Even after I asked for God’s forgiveness and accepted Him as my personal savior, I would cringe when I heard someone refer to Him as “daddy” or “papa.”  I had so much unforgiveness in my heart for my earthly father that I could not accept the love of my heavenly father. I loved the Lord and I knew that He loved me but I could not get past my worldly views of a father to fully grasp the depth & width of His love for me.  Then one day, it clicked.  I was at a women’s conference and the speaker talked about being bound by the unforgivenss in our lives and how it was hindering our walk with God.  I made a decision to forgive my biological father for his absence in my life.  I chose to no longer let his mistakes dictate my relationship with my Creator.  I took the insecurities of my past, laid them at the cross and I LEFT THEM THERE!

How many of you out there struggle with the same thing?  Maybe your father was an absentee dad too, or worse than that, maybe he was around but was abusive to you in some way.  Let me tell you from my own personal experience, even those of you who were lucky enough to have the most fabulous daddy in all the world, our Father in heaven loves you infinitely more than any man on earth ever could.  Once you realize that simple truth and embrace it with all of your heart, you will experience the same freedom that I am happy to say I walk in each and every day.  Don’t let you perception of God be based on a human.  People will let you down, but God’s love never fails, it never gives up, it never runs out on you or me.
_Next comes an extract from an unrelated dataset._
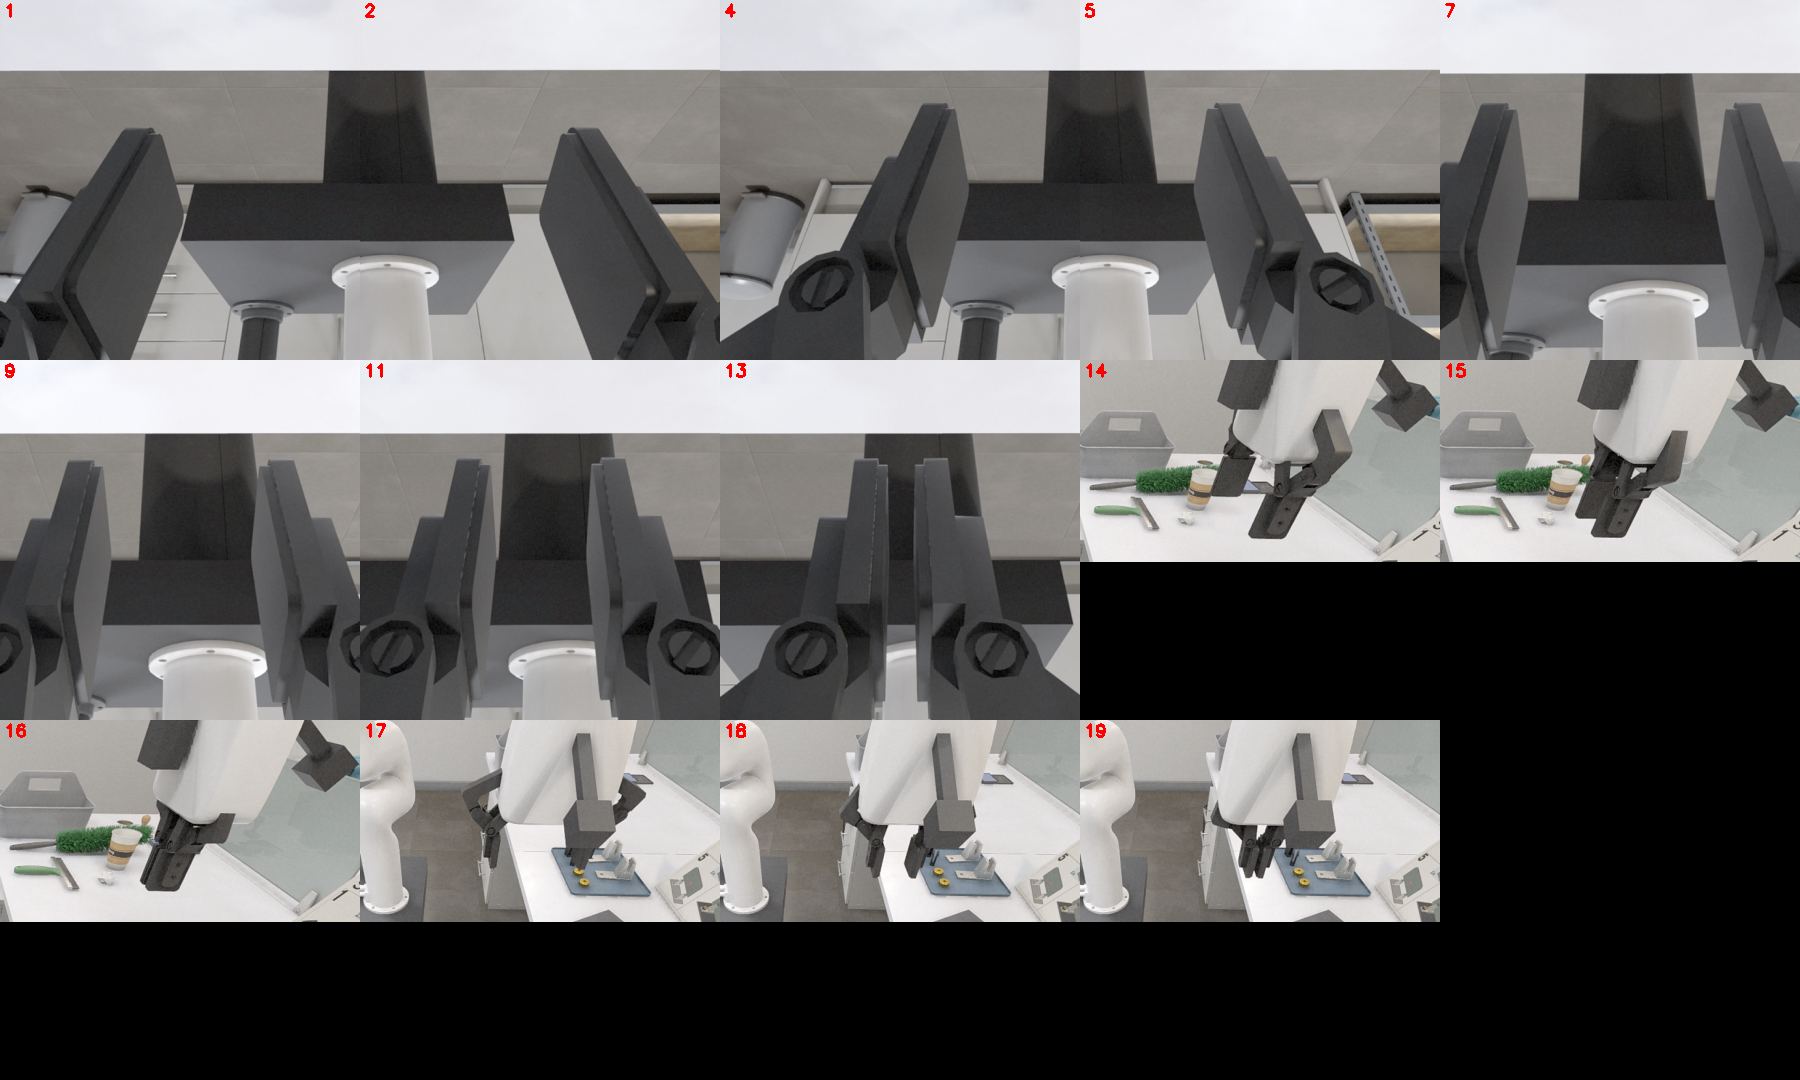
“And I am convinced that nothing can ever separate us from God’s love. Neither death nor life, neither angels nor demons, neither our fears for today nor our worries about tomorrow—not even the powers of hell can separate us from God’s love.  No power in the sky above or in the earth below—indeed, nothing in all creation will ever be able to separate us from the love of God that is revealed in Christ Jesus our Lord.”